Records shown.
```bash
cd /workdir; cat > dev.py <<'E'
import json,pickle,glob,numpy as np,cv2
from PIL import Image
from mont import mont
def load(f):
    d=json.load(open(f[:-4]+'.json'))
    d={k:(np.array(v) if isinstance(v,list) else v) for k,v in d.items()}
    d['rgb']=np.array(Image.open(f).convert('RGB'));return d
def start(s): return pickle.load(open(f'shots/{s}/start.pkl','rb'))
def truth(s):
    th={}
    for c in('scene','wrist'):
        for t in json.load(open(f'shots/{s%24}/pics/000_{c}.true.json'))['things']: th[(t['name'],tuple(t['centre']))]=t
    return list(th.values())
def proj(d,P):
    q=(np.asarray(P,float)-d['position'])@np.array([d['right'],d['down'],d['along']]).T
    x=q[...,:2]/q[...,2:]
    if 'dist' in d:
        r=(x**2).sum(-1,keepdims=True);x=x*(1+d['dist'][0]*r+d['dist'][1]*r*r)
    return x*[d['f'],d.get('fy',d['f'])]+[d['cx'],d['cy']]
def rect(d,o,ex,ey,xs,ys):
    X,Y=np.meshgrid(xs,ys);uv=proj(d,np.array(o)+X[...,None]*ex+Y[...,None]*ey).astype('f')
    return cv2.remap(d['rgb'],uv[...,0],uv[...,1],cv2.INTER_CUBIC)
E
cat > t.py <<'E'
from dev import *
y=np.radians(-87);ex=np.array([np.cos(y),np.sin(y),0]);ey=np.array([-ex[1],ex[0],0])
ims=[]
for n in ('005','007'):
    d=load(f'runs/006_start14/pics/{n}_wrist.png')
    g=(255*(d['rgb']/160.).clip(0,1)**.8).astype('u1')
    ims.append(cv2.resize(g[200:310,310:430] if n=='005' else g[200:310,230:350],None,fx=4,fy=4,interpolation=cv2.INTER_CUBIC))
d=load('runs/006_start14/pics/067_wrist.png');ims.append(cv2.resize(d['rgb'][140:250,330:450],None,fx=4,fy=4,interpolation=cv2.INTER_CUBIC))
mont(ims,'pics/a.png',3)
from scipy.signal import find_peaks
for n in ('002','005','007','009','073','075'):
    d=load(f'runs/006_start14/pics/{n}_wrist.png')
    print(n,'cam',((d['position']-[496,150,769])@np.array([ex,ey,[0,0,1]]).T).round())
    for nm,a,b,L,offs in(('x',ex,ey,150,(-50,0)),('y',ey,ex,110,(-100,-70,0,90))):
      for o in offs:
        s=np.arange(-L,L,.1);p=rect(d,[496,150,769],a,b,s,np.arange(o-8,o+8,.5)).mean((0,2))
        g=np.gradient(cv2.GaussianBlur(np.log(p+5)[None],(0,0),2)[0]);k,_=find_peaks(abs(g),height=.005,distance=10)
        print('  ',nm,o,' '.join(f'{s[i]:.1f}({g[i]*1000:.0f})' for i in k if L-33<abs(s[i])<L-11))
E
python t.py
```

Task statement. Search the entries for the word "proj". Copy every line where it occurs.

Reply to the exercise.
def proj(d,P):
    X,Y=np.meshgrid(xs,ys);uv=proj(d,np.array(o)+X[...,None]*ex+Y[...,None]*ey).astype('f')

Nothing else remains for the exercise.